Tell HN: X is opening any tweet link in a webview whether you press it or not

Webview Preloading Change

  • X’s mobile app now opens any tweet’s link inside its own webview and begins loading the target page in the background as soon as you open the tweet, whether or not you tap the link.
  • Some see this as a genuine UX win: pages feel “instant” when tapped, especially for news/blog posts, with the tweet shelving smoothly at the bottom.
  • Others argue preloading is widely avoided for good reasons: it can waste bandwidth, hit paywalled/free-article quotas, and inflate “traffic” metrics to downstream sites.

Metrics, Ads, and “Fake” Traffic

  • Preloading makes it look like X is sending more traffic and improves impression/click numbers for both ads and external links, even when users never actually visit the page.
  • There’s concern this is being used to make X’s relevance and outbound traffic look stronger than it is.
  • Later in the thread, people note Substack’s CEO says that even after correcting for fake views, real traffic from X is substantially up, and an X developer claims a fix for false impressions is shipping.

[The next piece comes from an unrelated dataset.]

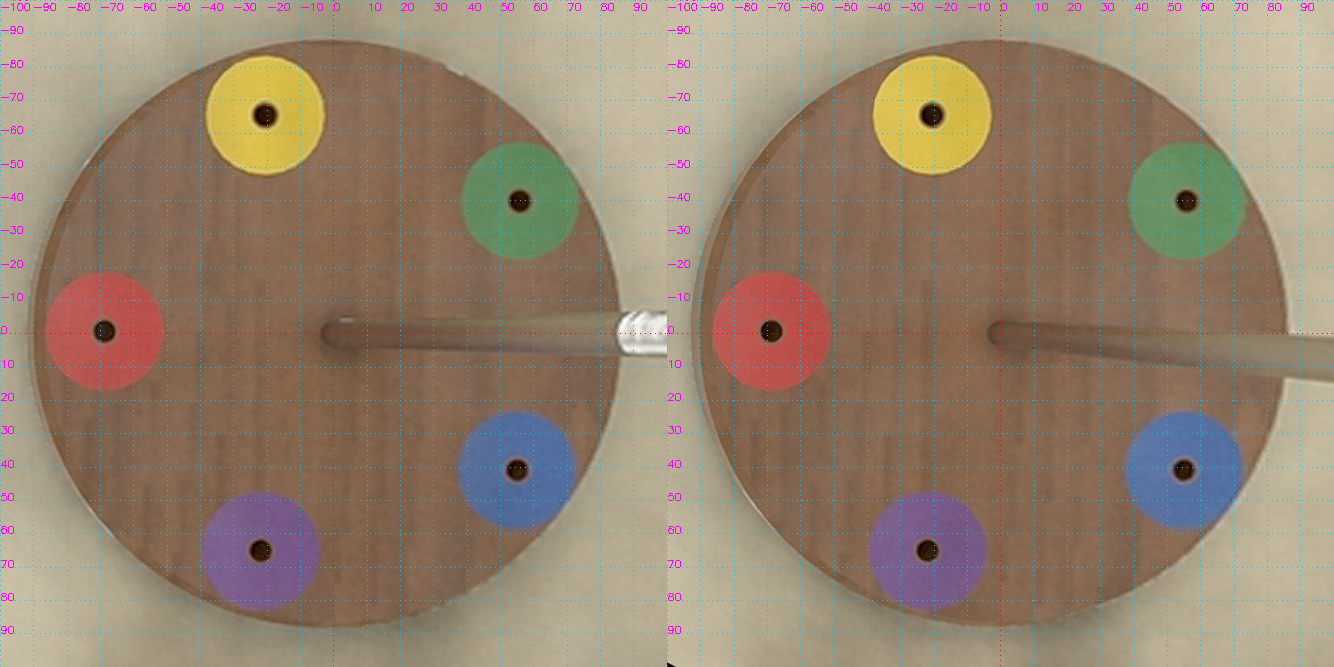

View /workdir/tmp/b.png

Security, Privacy, and Webviews

  • Many users dislike in-app webviews in general:
    • They bypass browser ad/content blockers, password managers, and saved sessions.
    • App owners can inject JavaScript, track navigation, and potentially capture credentials.
    • Past examples (e.g., TikTok, Meta) make people assume worst‑case data harvesting.
  • Some note this is structurally similar to an “open redirect” risk: the app is silently causing the user’s device to make requests to arbitrary third-party sites.

General UX and “Dark Pattern” Complaints

  • X is described as increasingly broken for logged-out users and fragile even for logged-in ones (errors, missing threads, quote tweets not loading).
  • The app reportedly treats ad taps as clicks on minimal contact, unlike normal posts, which is seen as intentionally juicing ad CTR.
  • In-app browsers in many apps (X, Instagram, Facebook, Slack/Teams PDF viewers, etc.) are widely criticized as confusing, hard to escape, and worse than real browsers.

Broader Platform & Musk Debates

  • Large portions of the thread spiral into recurring debates:
    • Whether X is now a “Nazi bar” vs. a uniquely “free speech” platform.
    • Pre‑ vs. post‑Musk censorship (Twitter Files, government jawboning, bans of left vs right).
    • Whether X is trying to become a WeChat‑style “everything app” with payments and mini‑apps.
  • Many say they’ve left X over toxicity, ragebait, and engagement farming; others stay for AI/ML communities, real‑time info, and lack of equally effective alternatives (Bluesky, Mastodon, Threads, RSS all mentioned, each with tradeoffs).